Penutupan BIJB Kertajati ini konon kabarnya hanya sementara. Lalu sampai kapan? Sangat tidak elok rasanya bandara yang secara keseluruhan menelan APBD Jabar sekitar Rp 6 triliun lebih itu dibiarkan terbengkalai. Belum lagi kalau dibiarkan terus seperti itu pasti operator (PT BIJB dan PT Angkasa Pura II) juga harus menutup kerugian untuk beberapa pos pembiayaan yang jumlahnya tidak kecil
Undang-Undang Nomor 23 Tahun 2014
Tentang Pemerintahan Daerah tidak menyatakan bahwa Provinsi mempunyai wewenang
dalam hal kebardarudaraan. Tampaknya kebandarudaraan memang tidak menjadi
masalah pelik untuk semua provinsi maupun kabupaten/kota.
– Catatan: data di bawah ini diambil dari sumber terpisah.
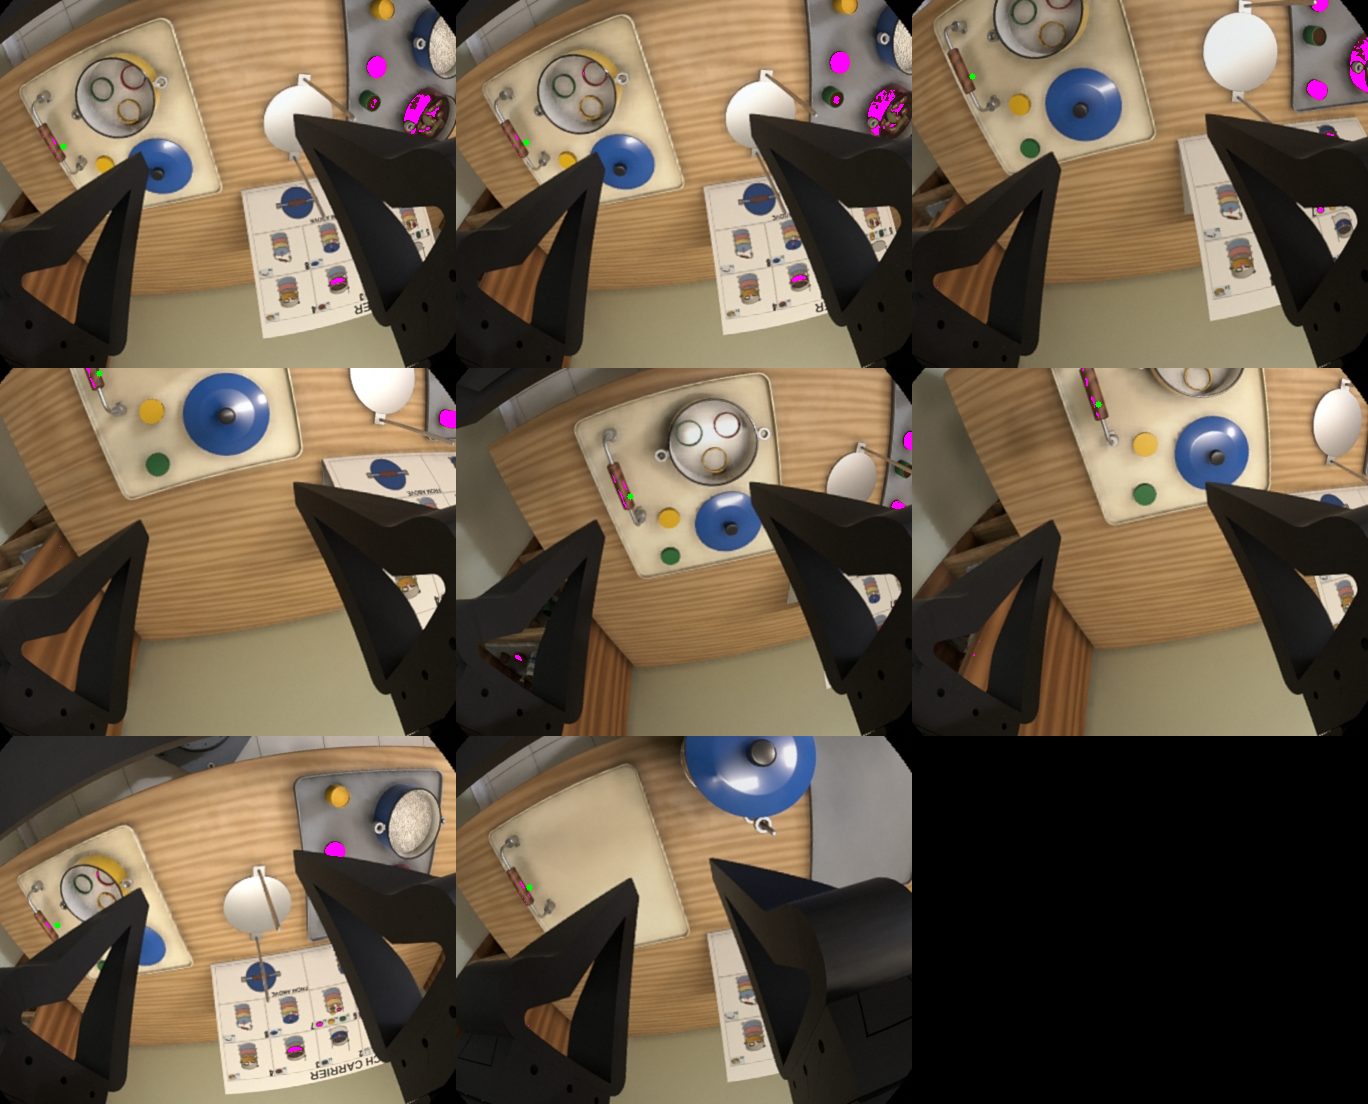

Ada masalah serius
dengan Jabar karena Jabar memiliki aset yang sangat besar di sektor ini.
Bagaimana dengan aset yg ada,
pembebasan lahan sudah 1.040 hektare dari rencana 1.800 hektare? Bagaimana
kelanjutan aerocity Kertajati?
Apa karena tanpa utang, Kertajati
ditendang, sedangkan Patimban dibiayai utang?
Jangan tanyakan soal peluang atau
keuntungan yang bisa diperoleh dari BIJB Kertajati. Jumlah penumpang yang akan
menggunakan bandara tersebut pasti sangatlah banyak. Betapa tidak, jumlah
penduduk jabar hampir 20 persen dari total penduduk nasional. Jadi, setiap
tahun minimal ada tiga sampai empat kelompok penumpang potensial. Jumlahnya
juga tidak sedikit.
Ada jamaah haji yang rutin
berangkat karema mayoritas penduduk Jabar adalah muslim. Ada pula yang tidak
kalah jumlahnya, yaitu jamaah umroh. Selain itu ada juga potensi dari pekerja
migran Indonesia asal Jabar. Bahkan, kalau semua sepakat dan memegang komitmen,
perjalanan dinas semua ASN, pejabat, dan pengusaha.
Bagaimana dengan Nusawiru?
Bandara perintis di Kabupaten Pangandaran tersebut juga menarik. Bandara
Nusawiru disetting untuk mengembangkan wilayah selatan bagian timur Jawa Barat.
Andai nasibnya akan di-kertajati-kan, apakah tidak mubazir pula anggaran dati
APBD Jabar yang digelontorkan untuk pengembangannya? Lalu, apakah semua
aset-aset Pemprov Jabar harus dihibahkan seutuhnya kepada Pemerintah Pusat?
Memang poin utamanya bukan pada
aset. Apakah setelah dikelola oleh Pusat, grand design pengembangan kedua
bandara itu akan terus dilanjutkan? Jabar semestinya mendapat komitmen
tersebut.
Bagaimana sesungguhnya kebijakan kebandarudaran
kita? Mari kita tunggu bersama perkembangannya.